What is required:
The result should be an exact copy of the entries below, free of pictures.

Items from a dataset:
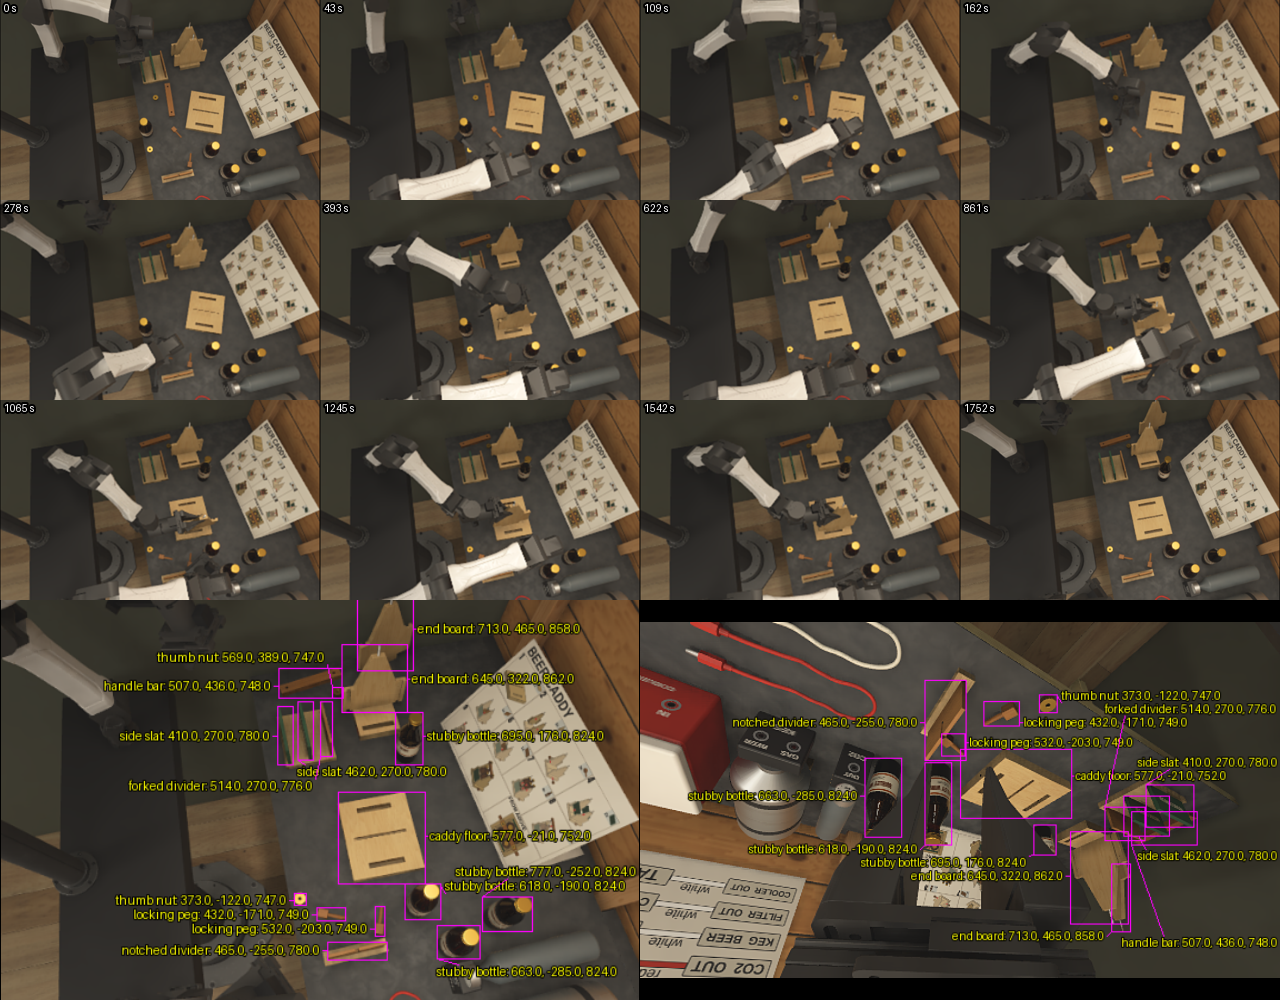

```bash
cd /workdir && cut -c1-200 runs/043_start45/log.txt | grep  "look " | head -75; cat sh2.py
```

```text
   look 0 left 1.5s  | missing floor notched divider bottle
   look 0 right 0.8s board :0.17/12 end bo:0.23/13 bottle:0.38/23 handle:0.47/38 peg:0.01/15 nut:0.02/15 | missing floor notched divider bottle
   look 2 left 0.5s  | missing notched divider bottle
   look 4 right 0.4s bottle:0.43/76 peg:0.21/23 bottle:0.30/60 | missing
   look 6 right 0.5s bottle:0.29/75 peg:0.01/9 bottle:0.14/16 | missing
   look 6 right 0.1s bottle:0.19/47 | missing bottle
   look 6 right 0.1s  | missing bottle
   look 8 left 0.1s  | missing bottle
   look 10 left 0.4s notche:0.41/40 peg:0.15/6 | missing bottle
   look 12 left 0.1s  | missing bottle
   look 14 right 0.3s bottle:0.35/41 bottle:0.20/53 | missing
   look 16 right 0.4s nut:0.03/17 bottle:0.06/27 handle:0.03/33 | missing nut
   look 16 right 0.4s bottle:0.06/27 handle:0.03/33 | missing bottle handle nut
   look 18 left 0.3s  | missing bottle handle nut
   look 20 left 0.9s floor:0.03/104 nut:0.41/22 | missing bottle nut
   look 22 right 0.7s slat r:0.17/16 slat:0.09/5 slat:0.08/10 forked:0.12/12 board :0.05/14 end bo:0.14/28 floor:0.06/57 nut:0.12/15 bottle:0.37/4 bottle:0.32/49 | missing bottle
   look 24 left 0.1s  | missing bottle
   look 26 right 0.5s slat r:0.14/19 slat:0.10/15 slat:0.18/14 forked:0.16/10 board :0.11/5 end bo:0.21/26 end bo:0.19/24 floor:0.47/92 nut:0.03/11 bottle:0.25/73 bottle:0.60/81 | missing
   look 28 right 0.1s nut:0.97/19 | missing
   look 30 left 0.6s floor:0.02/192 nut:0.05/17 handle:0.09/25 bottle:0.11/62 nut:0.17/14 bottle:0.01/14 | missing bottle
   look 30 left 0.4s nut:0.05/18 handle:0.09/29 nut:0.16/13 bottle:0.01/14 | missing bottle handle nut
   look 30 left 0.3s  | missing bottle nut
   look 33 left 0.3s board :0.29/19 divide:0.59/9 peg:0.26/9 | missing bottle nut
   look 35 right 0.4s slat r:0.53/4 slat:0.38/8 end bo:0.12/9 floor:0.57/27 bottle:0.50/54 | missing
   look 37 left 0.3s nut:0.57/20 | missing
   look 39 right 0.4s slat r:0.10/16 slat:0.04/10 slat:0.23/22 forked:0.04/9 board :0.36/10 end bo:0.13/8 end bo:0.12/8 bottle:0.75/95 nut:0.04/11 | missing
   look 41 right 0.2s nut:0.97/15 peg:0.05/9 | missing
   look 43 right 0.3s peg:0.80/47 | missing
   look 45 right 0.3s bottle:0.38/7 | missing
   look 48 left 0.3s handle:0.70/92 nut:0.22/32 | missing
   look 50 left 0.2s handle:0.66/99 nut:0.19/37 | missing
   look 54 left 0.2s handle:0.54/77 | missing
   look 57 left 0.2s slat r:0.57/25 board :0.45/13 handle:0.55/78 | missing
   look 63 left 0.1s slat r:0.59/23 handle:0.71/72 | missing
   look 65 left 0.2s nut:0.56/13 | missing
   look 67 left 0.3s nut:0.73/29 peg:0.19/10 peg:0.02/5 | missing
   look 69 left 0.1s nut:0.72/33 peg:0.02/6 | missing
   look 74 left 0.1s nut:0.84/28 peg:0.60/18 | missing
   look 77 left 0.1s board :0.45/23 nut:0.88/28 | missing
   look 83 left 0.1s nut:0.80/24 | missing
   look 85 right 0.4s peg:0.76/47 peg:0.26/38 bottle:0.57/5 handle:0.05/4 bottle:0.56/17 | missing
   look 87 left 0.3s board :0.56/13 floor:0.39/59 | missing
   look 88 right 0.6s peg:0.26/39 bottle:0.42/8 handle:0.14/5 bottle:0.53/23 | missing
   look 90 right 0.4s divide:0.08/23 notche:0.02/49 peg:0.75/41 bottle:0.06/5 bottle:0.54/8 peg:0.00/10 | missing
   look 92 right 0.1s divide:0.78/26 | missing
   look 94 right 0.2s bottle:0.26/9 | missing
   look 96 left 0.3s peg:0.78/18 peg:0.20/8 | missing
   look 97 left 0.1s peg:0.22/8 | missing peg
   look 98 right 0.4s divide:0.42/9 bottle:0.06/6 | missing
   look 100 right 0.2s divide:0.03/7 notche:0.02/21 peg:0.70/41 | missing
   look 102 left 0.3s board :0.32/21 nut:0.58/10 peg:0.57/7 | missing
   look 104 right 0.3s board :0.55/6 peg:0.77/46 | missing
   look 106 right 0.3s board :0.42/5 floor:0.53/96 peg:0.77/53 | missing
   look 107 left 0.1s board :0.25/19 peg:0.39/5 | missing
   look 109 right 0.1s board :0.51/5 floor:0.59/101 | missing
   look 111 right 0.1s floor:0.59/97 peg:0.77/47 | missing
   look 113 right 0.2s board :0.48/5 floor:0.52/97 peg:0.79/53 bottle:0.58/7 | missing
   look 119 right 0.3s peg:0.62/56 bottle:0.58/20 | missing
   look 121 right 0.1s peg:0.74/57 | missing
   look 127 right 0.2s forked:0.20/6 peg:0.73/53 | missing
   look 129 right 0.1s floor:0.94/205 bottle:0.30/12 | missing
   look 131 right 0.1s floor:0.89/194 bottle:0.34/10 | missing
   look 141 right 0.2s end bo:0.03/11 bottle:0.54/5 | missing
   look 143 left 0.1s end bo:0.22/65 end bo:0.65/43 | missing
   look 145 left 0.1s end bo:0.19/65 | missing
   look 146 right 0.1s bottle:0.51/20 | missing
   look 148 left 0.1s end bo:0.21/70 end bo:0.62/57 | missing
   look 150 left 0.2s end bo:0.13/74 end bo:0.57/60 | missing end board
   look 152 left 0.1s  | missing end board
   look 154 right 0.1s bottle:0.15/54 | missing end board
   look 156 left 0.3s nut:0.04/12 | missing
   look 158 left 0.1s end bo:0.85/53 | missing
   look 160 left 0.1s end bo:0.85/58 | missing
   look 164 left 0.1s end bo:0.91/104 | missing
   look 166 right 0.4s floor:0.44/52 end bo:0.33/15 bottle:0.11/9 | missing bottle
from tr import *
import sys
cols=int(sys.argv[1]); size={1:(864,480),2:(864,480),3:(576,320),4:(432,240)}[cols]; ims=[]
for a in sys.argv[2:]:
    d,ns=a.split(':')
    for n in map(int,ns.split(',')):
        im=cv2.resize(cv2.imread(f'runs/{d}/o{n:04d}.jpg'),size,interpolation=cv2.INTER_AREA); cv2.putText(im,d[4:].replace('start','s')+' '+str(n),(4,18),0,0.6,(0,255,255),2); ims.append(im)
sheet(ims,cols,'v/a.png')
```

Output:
```bash
cd /workdir && cut -c1-200 runs/043_start45/log.txt | grep  "look " | head -75; cat sh2.py
```

```text
   look 0 left 1.5s  | missing floor notched divider bottle
   look 0 right 0.8s board :0.17/12 end bo:0.23/13 bottle:0.38/23 handle:0.47/38 peg:0.01/15 nut:0.02/15 | missing floor notched divider bottle
   look 2 left 0.5s  | missing notched divider bottle
   look 4 right 0.4s bottle:0.43/76 peg:0.21/23 bottle:0.30/60 | missing
   look 6 right 0.5s bottle:0.29/75 peg:0.01/9 bottle:0.14/16 | missing
   look 6 right 0.1s bottle:0.19/47 | missing bottle
   look 6 right 0.1s  | missing bottle
   look 8 left 0.1s  | missing bottle
   look 10 left 0.4s notche:0.41/40 peg:0.15/6 | missing bottle
   look 12 left 0.1s  | missing bottle
   look 14 right 0.3s bottle:0.35/41 bottle:0.20/53 | missing
   look 16 right 0.4s nut:0.03/17 bottle:0.06/27 handle:0.03/33 | missing nut
   look 16 right 0.4s bottle:0.06/27 handle:0.03/33 | missing bottle handle nut
   look 18 left 0.3s  | missing bottle handle nut
   look 20 left 0.9s floor:0.03/104 nut:0.41/22 | missing bottle nut
   look 22 right 0.7s slat r:0.17/16 slat:0.09/5 slat:0.08/10 forked:0.12/12 board :0.05/14 end bo:0.14/28 floor:0.06/57 nut:0.12/15 bottle:0.37/4 bottle:0.32/49 | missing bottle
   look 24 left 0.1s  | missing bottle
   look 26 right 0.5s slat r:0.14/19 slat:0.10/15 slat:0.18/14 forked:0.16/10 board :0.11/5 end bo:0.21/26 end bo:0.19/24 floor:0.47/92 nut:0.03/11 bottle:0.25/73 bottle:0.60/81 | missing
   look 28 right 0.1s nut:0.97/19 | missing
   look 30 left 0.6s floor:0.02/192 nut:0.05/17 handle:0.09/25 bottle:0.11/62 nut:0.17/14 bottle:0.01/14 | missing bottle
   look 30 left 0.4s nut:0.05/18 handle:0.09/29 nut:0.16/13 bottle:0.01/14 | missing bottle handle nut
   look 30 left 0.3s  | missing bottle nut
   look 33 left 0.3s board :0.29/19 divide:0.59/9 peg:0.26/9 | missing bottle nut
   look 35 right 0.4s slat r:0.53/4 slat:0.38/8 end bo:0.12/9 floor:0.57/27 bottle:0.50/54 | missing
   look 37 left 0.3s nut:0.57/20 | missing
   look 39 right 0.4s slat r:0.10/16 slat:0.04/10 slat:0.23/22 forked:0.04/9 board :0.36/10 end bo:0.13/8 end bo:0.12/8 bottle:0.75/95 nut:0.04/11 | missing
   look 41 right 0.2s nut:0.97/15 peg:0.05/9 | missing
   look 43 right 0.3s peg:0.80/47 | missing
   look 45 right 0.3s bottle:0.38/7 | missing
   look 48 left 0.3s handle:0.70/92 nut:0.22/32 | missing
   look 50 left 0.2s handle:0.66/99 nut:0.19/37 | missing
   look 54 left 0.2s handle:0.54/77 | missing
   look 57 left 0.2s slat r:0.57/25 board :0.45/13 handle:0.55/78 | missing
   look 63 left 0.1s slat r:0.59/23 handle:0.71/72 | missing
   look 65 left 0.2s nut:0.56/13 | missing
   look 67 left 0.3s nut:0.73/29 peg:0.19/10 peg:0.02/5 | missing
   look 69 left 0.1s nut:0.72/33 peg:0.02/6 | missing
   look 74 left 0.1s nut:0.84/28 peg:0.60/18 | missing
   look 77 left 0.1s board :0.45/23 nut:0.88/28 | missing
   look 83 left 0.1s nut:0.80/24 | missing
   look 85 right 0.4s peg:0.76/47 peg:0.26/38 bottle:0.57/5 handle:0.05/4 bottle:0.56/17 | missing
   look 87 left 0.3s board :0.56/13 floor:0.39/59 | missing
   look 88 right 0.6s peg:0.26/39 bottle:0.42/8 handle:0.14/5 bottle:0.53/23 | missing
   look 90 right 0.4s divide:0.08/23 notche:0.02/49 peg:0.75/41 bottle:0.06/5 bottle:0.54/8 peg:0.00/10 | missing
   look 92 right 0.1s divide:0.78/26 | missing
   look 94 right 0.2s bottle:0.26/9 | missing
   look 96 left 0.3s peg:0.78/18 peg:0.20/8 | missing
   look 97 left 0.1s peg:0.22/8 | missing peg
   look 98 right 0.4s divide:0.42/9 bottle:0.06/6 | missing
   look 100 right 0.2s divide:0.03/7 notche:0.02/21 peg:0.70/41 | missing
   look 102 left 0.3s board :0.32/21 nut:0.58/10 peg:0.57/7 | missing
   look 104 right 0.3s board :0.55/6 peg:0.77/46 | missing
   look 106 right 0.3s board :0.42/5 floor:0.53/96 peg:0.77/53 | missing
   look 107 left 0.1s board :0.25/19 peg:0.39/5 | missing
   look 109 right 0.1s board :0.51/5 floor:0.59/101 | missing
   look 111 right 0.1s floor:0.59/97 peg:0.77/47 | missing
   look 113 right 0.2s board :0.48/5 floor:0.52/97 peg:0.79/53 bottle:0.58/7 | missing
   look 119 right 0.3s peg:0.62/56 bottle:0.58/20 | missing
   look 121 right 0.1s peg:0.74/57 | missing
   look 127 right 0.2s forked:0.20/6 peg:0.73/53 | missing
   look 129 right 0.1s floor:0.94/205 bottle:0.30/12 | missing
   look 131 right 0.1s floor:0.89/194 bottle:0.34/10 | missing
   look 141 right 0.2s end bo:0.03/11 bottle:0.54/5 | missing
   look 143 left 0.1s end bo:0.22/65 end bo:0.65/43 | missing
   look 145 left 0.1s end bo:0.19/65 | missing
   look 146 right 0.1s bottle:0.51/20 | missing
   look 148 left 0.1s end bo:0.21/70 end bo:0.62/57 | missing
   look 150 left 0.2s end bo:0.13/74 end bo:0.57/60 | missing end board
   look 152 left 0.1s  | missing end board
   look 154 right 0.1s bottle:0.15/54 | missing end board
   look 156 left 0.3s nut:0.04/12 | missing
   look 158 left 0.1s end bo:0.85/53 | missing
   look 160 left 0.1s end bo:0.85/58 | missing
   look 164 left 0.1s end bo:0.91/104 | missing
   look 166 right 0.4s floor:0.44/52 end bo:0.33/15 bottle:0.11/9 | missing bottle
from tr import *
import sys
cols=int(sys.argv[1]); size={1:(864,480),2:(864,480),3:(576,320),4:(432,240)}[cols]; ims=[]
for a in sys.argv[2:]:
    d,ns=a.split(':')
    for n in map(int,ns.split(',')):
        im=cv2.resize(cv2.imread(f'runs/{d}/o{n:04d}.jpg'),size,interpolation=cv2.INTER_AREA); cv2.putText(im,d[4:].replace('start','s')+' '+str(n),(4,18),0,0.6,(0,255,255),2); ims.append(im)
sheet(ims,cols,'v/a.png')
```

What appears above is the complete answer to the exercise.